Chinese Torture Chamber Story (Man Qing Shi Da Ku Xing)
Director – Bosco Lam, Screenplay – Cheuk Bing, Producer – Wong Jing, Photography – Tony Miu. Production Company – Wong Jing’s Workshop Ltd
Yvonne Yung Hung (Little Cabbage), Lawrence Ng (Yang Nai Mu), Tonny Wong (Chiu Daai), Kwong Leung Wong (Got Siu Tai), Siu-Kee Lee (Lau Shek Tung), Ching Mai (Jane), Elvis Tsui (Wing Chung-Lung), Julie Lee (Kai Dun Fung)
A man is discovered having been killed by an aphrodisiac so strong it caused his penis to explode. His wife Little Cabbage and the scholar Yang Ni-mu are dragged before a judge, both protesting their innocence, and are charged with adultery and conspiring to kill the husband. Unknown to them, the real killers are the judge’s own son and the scholar’s wife who added the aphrodisiac to a medicinal prescription. In court, Little Cabbage and Yang Ni-mu tell the story of how they became lovers, he taking her on as a maid because her father could not afford to pay rent and the two then becoming attracted, something that inspired a host of jealousies. The judge now conspires to frame and torture the two innocents into confession.
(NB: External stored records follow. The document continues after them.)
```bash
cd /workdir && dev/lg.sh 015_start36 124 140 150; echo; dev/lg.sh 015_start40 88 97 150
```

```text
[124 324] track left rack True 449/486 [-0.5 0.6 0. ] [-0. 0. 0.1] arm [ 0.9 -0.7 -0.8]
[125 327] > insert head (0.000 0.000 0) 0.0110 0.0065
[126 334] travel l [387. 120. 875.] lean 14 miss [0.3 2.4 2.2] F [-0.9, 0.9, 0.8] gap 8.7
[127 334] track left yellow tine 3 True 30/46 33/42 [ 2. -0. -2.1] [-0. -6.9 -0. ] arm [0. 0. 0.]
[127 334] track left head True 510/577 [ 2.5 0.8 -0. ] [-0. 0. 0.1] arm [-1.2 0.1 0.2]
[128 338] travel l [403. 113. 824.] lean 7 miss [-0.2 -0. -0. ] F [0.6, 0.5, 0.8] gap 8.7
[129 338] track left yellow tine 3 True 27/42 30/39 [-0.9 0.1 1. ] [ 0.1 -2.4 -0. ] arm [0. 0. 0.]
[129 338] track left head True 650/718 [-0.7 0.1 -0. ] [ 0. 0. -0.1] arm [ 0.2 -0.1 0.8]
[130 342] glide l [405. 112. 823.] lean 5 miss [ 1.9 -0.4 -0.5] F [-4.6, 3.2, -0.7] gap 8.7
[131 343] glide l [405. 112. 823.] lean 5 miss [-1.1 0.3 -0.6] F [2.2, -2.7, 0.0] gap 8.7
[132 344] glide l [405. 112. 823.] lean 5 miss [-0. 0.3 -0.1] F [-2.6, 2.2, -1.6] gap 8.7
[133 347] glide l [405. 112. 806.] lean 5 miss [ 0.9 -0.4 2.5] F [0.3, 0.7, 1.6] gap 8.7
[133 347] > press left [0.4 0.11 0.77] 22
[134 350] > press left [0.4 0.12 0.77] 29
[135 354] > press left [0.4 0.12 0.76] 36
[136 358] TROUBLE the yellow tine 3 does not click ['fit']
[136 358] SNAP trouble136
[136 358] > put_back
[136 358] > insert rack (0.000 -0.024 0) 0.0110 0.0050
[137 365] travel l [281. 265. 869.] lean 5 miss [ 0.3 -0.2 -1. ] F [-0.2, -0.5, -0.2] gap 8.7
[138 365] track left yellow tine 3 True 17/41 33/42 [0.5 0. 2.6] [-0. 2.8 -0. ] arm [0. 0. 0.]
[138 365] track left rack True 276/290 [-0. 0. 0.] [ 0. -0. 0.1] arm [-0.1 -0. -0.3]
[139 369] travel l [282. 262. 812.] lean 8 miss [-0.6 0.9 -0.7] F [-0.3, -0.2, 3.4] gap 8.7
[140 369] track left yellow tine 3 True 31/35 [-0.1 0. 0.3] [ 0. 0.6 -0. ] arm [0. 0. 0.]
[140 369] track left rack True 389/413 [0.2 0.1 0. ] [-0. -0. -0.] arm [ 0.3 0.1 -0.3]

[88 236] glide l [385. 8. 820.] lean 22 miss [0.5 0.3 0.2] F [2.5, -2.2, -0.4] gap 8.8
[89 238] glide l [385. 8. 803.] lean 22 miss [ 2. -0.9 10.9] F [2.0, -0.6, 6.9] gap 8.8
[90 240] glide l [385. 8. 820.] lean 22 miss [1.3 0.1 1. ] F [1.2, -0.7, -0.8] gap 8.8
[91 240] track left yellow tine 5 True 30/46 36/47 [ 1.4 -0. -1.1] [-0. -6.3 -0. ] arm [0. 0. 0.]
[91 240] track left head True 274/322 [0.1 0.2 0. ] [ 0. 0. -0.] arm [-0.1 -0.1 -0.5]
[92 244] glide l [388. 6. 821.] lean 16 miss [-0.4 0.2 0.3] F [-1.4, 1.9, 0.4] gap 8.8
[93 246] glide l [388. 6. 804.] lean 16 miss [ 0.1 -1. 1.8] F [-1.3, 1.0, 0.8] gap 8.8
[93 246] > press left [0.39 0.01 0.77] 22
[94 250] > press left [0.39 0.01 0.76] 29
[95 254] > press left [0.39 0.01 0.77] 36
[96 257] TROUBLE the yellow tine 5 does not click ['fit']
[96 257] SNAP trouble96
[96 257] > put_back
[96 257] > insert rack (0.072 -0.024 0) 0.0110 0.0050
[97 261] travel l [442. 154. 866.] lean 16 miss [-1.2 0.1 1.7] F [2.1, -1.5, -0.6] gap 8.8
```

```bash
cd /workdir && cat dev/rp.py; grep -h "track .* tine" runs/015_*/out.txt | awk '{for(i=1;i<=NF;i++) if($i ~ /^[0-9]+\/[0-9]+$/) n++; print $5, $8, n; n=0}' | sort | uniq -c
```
The title may give the mistaken impression that this is either a film about sadomasochism or a study in human degradation along the lines of Salo or 120 Days of Sodom (1975). In fact, Chinese Torture Chamber Story is neither. What it is is a rather funny Hong Kong sex comedy, along the lines of the body of films that popped up following the success of Sex and Zen (1991). Hong Kong sex comedies are nothing at all like their Western counterparts. They show as much upfront as do any of the likes of 9½ Weeks (1986) or Basic Instinct (1992) but there is a remarkable lack of either the seriousness or underlying puritanical guilt that lurks beneath most Western erotic films.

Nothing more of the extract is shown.